Our passage to Greenland took overnight and part of the following day. Nevertheless there wasn't much downtime. If we weren't taking in the magnificent scenery or watching for wildlife (or eating!), chances are there was an informative and entertaining lecture by the expedition staff.
The staff told us NOT to expect polar bears in Greenland. Well. In this one fjord we saw about a dozen including a mom and her two cubs! Even though you couldn't prove it by us, the polar bear population is declining due to environmental pollution and loss of critical sea ice habitat to warming sea temperatures.
This was our first sighting. Polar bears are well adapted to swim moderate distances, but decreased ice cover in the polar regions is forcing many on long distance trips. The longest documented swim is 426 miles in 9 days without stopping. Such trips are devastating to the bears that survive them.
This seal was tucked away in an ice floe not far from the swimming bear. I don't know if the seal knew about the bear, but if the bear had known about the seal I'm pretty sure he would have made an effort (probably futile) to capture it. The seal laid low for all the time that I watched it.
After leaving the bear in peace we proceeded farther into Nansen Fjord.
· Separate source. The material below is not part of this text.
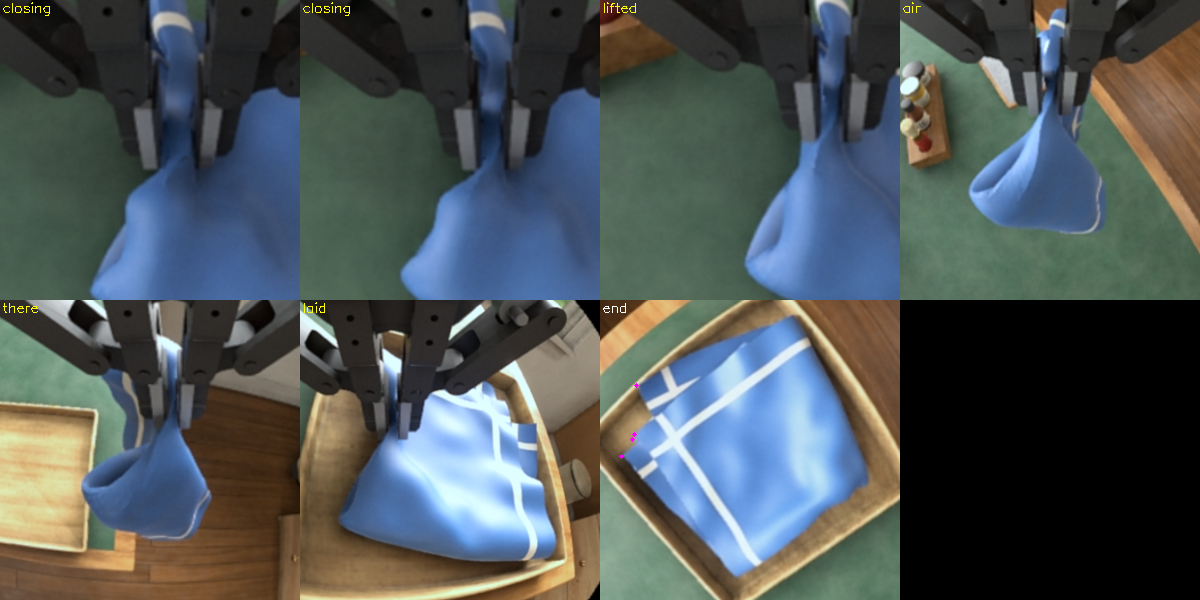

Icebergs large & small had calved off the many glaciers. Our goal was to find a place to land and explore.
Weather luck continued. On this particular day storms passed both north and south of us, but we had sunny skies.
In many places glaciers no longer reach the water. This one is a mere shadow of its former self.
The melting of landbound ice contributes to sea level rise and changes the salinity of seawater, which has a devastating effect on marine life.
The ship had enough Zodiacs that all of the passengers could be embarked at once for exploration. We didn't have to take turns.
We never got ashore because of numerous polar bear sightings. There are two bears in this picture although they are quite small due to distance and don't look much different from the rocks, only whiter. Arrows indicate their locations.
Just to prove that I wasn't lying, this image shows a more recognizable bear to the left of the large reddish boulder.
These were not the only bears hanging out on this rocky beach. There were at least two others that I saw and some folks identified more with their binoculars.
Since they were singles we figured that they were males and there was much speculation what might happen if they ran across each other, but they never did. Although polar bears are solitary animals, males may hang out near each other while waiting for sea ice to return.
We got a call from the ship that a mama bear and cubs had been spotted on the opposite side of the fjord, so we high-tailed it over there.
We watched these bears for quite a while as they prowled around the rocks. There is nothing for them to eat here, but polar bears have evolved to endure long periods of fasting. Click to find out more about polar bear dining habits and needs. As the sea ice decreases, however, the bears' reproductive success declines.
This mama and cubs did not look thriving.
We left the bears to their own devices to explore the face of the largest glacier. It is dangerous to get too close because large segments can calve off at any time. Large glaciers are always moving, albeit slowly, and usually groaning more or less loudly.
This arch might tempt an unwary boater into danger. It looks enticing, but as we cruised by we heard splashing behind the archway indicating that the glacier was calving.
Our expedition leaders thanked all of us for not being importunate about getting closer to glaciers and bergs and bears. Even smaller bergs could split or turn turtle without warning.
Early in the trip we were "treated" to a video of a boat almost being swamped by a calving glacier. That probably helped to minimize unreasonable "up close & personal" requests!
Most of the icebergs dwarfed our Zodiacs. Some were even larger than the ship.
Nansen Fjord was a majestic introduction to Greenland.